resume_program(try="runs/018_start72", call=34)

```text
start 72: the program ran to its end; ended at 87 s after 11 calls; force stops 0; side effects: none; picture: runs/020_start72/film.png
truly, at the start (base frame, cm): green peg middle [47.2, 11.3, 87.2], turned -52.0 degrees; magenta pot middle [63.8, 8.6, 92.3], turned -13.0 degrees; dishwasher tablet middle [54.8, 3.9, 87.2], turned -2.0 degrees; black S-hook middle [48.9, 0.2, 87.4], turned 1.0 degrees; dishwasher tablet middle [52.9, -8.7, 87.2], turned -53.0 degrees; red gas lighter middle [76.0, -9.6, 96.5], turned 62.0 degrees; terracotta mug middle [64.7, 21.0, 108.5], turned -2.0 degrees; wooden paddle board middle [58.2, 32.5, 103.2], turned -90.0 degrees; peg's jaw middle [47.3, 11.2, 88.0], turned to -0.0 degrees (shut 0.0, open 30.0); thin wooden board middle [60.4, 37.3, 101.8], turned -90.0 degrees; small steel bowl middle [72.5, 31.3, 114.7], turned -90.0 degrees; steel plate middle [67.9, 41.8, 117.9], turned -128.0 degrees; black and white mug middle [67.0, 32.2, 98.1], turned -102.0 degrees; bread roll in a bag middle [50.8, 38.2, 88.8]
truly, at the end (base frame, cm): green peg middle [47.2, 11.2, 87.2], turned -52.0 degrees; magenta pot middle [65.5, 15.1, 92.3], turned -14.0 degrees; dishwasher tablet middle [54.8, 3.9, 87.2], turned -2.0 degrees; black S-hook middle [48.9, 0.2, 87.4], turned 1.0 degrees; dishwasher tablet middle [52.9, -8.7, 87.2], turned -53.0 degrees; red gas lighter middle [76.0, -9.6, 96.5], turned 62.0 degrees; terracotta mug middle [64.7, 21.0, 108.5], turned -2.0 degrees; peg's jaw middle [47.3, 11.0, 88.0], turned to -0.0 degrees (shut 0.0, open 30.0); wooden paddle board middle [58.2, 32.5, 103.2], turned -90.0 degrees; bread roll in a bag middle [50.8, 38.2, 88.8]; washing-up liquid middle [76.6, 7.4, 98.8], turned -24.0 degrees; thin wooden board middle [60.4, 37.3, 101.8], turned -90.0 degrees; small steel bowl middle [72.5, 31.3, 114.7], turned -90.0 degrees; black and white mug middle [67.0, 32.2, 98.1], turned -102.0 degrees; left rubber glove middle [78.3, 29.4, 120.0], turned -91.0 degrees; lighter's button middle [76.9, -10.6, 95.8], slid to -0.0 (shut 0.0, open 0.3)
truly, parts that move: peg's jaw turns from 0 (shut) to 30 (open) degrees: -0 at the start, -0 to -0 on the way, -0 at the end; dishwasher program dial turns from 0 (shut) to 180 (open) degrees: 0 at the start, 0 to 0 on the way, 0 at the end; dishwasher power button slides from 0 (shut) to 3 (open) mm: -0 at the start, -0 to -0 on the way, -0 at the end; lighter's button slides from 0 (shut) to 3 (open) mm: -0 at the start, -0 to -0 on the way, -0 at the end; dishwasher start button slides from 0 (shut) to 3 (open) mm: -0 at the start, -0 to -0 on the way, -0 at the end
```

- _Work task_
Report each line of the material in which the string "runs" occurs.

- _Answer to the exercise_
resume_program(try="runs/018_start72", call=34)
start 72: the program ran to its end; ended at 87 s after 11 calls; force stops 0; side effects: none; picture: runs/020_start72/film.png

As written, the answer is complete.